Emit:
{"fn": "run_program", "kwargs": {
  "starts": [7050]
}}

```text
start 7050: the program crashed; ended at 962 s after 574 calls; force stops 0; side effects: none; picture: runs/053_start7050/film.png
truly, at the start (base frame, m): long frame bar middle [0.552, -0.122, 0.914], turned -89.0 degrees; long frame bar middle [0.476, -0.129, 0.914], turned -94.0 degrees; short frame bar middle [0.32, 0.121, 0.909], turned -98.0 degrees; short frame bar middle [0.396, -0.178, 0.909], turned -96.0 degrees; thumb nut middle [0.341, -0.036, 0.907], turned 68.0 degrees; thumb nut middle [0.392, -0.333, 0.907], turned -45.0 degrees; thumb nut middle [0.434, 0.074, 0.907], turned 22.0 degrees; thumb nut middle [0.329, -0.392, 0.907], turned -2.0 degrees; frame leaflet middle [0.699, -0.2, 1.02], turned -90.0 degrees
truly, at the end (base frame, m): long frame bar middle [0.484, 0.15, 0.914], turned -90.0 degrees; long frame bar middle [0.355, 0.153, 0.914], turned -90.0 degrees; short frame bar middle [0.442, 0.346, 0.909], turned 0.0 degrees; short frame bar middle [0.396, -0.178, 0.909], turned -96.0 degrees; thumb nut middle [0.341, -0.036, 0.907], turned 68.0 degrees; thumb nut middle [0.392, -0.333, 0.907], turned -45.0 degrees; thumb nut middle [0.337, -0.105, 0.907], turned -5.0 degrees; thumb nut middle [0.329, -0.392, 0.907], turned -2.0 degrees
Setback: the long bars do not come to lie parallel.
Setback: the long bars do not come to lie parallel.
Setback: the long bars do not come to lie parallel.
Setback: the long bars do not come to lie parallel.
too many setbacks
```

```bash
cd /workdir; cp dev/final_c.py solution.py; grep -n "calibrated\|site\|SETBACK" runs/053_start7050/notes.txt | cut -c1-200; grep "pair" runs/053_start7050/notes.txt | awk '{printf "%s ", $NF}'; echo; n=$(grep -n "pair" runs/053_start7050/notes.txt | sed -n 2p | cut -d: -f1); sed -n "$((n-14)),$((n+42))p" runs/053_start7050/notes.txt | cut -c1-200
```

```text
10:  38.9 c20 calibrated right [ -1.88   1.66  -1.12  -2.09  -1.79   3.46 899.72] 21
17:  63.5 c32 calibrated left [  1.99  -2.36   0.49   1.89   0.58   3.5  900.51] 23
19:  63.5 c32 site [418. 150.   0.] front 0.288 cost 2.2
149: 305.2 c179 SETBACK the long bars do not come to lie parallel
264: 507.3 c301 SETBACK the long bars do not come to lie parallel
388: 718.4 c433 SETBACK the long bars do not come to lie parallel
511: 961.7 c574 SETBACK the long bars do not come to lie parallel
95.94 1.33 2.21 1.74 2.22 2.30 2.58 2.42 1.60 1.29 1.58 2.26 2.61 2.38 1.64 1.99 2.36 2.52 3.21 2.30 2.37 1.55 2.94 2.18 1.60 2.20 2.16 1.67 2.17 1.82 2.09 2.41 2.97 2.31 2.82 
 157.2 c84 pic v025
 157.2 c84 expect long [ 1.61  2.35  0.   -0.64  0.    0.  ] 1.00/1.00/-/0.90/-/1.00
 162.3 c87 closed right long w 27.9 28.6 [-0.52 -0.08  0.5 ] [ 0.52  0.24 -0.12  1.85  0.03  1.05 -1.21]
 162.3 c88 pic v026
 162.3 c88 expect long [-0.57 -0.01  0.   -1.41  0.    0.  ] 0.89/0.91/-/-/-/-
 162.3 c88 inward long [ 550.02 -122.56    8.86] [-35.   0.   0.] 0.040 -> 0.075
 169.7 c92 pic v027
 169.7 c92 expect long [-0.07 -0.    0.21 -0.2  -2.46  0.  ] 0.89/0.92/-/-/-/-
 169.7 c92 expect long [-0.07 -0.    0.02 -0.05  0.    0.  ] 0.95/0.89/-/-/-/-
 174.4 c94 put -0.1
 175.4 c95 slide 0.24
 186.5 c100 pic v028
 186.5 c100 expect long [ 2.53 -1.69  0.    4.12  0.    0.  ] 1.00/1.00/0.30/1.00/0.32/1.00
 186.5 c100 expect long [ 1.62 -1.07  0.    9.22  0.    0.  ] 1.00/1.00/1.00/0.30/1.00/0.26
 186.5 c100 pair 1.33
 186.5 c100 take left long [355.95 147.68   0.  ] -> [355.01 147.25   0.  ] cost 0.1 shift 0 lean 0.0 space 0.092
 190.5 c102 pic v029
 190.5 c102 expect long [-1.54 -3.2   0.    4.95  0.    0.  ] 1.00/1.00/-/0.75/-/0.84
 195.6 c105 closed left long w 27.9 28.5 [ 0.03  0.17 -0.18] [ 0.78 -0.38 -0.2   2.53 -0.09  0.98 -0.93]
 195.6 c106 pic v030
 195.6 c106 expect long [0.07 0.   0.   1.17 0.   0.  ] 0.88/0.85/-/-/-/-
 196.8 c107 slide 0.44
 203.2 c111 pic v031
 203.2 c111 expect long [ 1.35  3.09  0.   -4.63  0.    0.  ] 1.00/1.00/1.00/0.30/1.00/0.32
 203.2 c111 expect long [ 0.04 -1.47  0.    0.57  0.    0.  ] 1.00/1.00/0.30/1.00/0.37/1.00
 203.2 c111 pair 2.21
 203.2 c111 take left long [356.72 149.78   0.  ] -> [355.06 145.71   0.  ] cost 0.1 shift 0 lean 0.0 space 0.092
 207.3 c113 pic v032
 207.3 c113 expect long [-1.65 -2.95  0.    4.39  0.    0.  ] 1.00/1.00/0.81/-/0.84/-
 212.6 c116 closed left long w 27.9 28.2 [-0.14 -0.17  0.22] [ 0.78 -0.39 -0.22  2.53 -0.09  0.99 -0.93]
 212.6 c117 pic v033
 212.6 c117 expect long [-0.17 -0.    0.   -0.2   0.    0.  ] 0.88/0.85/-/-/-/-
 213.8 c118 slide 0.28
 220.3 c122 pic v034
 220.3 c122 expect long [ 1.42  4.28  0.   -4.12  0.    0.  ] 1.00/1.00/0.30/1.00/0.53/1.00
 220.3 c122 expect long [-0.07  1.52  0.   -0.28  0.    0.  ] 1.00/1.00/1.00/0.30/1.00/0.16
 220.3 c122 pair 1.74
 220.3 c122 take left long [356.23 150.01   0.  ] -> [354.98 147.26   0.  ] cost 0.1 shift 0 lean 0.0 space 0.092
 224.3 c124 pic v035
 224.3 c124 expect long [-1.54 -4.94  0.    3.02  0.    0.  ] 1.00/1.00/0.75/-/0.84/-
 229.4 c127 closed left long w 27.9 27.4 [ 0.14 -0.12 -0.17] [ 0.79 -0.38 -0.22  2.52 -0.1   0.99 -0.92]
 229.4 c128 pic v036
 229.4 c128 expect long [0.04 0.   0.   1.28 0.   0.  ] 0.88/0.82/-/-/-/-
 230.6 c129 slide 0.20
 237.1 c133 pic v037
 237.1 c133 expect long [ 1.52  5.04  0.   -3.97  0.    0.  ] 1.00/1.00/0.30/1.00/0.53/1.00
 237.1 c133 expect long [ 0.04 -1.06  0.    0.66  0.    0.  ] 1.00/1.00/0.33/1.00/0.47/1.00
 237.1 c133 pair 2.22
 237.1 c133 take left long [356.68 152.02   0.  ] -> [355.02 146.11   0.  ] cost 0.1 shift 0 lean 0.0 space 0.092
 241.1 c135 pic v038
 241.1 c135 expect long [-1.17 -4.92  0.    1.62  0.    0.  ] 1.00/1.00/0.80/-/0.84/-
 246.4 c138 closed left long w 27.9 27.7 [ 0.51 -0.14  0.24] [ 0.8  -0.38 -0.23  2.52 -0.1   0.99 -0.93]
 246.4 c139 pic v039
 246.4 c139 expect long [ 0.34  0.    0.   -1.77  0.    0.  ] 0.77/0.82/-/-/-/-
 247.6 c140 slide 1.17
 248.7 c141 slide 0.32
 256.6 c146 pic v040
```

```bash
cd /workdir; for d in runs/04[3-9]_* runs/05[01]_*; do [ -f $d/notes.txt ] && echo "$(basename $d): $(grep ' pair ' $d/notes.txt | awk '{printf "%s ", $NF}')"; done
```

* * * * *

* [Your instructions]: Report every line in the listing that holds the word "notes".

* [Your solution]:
cd /workdir; cp dev/final_c.py solution.py; grep -n "calibrated\|site\|SETBACK" runs/053_start7050/notes.txt | cut -c1-200; grep "pair" runs/053_start7050/notes.txt | awk '{printf "%s ", $NF}'; echo; n=$(grep -n "pair" runs/053_start7050/notes.txt | sed -n 2p | cut -d: -f1); sed -n "$((n-14)),$((n+42))p" runs/053_start7050/notes.txt | cut -c1-200
cd /workdir; for d in runs/04[3-9]_* runs/05[01]_*; do [ -f $d/notes.txt ] && echo "$(basename $d): $(grep ' pair ' $d/notes.txt | awk '{printf "%s ", $NF}')"; done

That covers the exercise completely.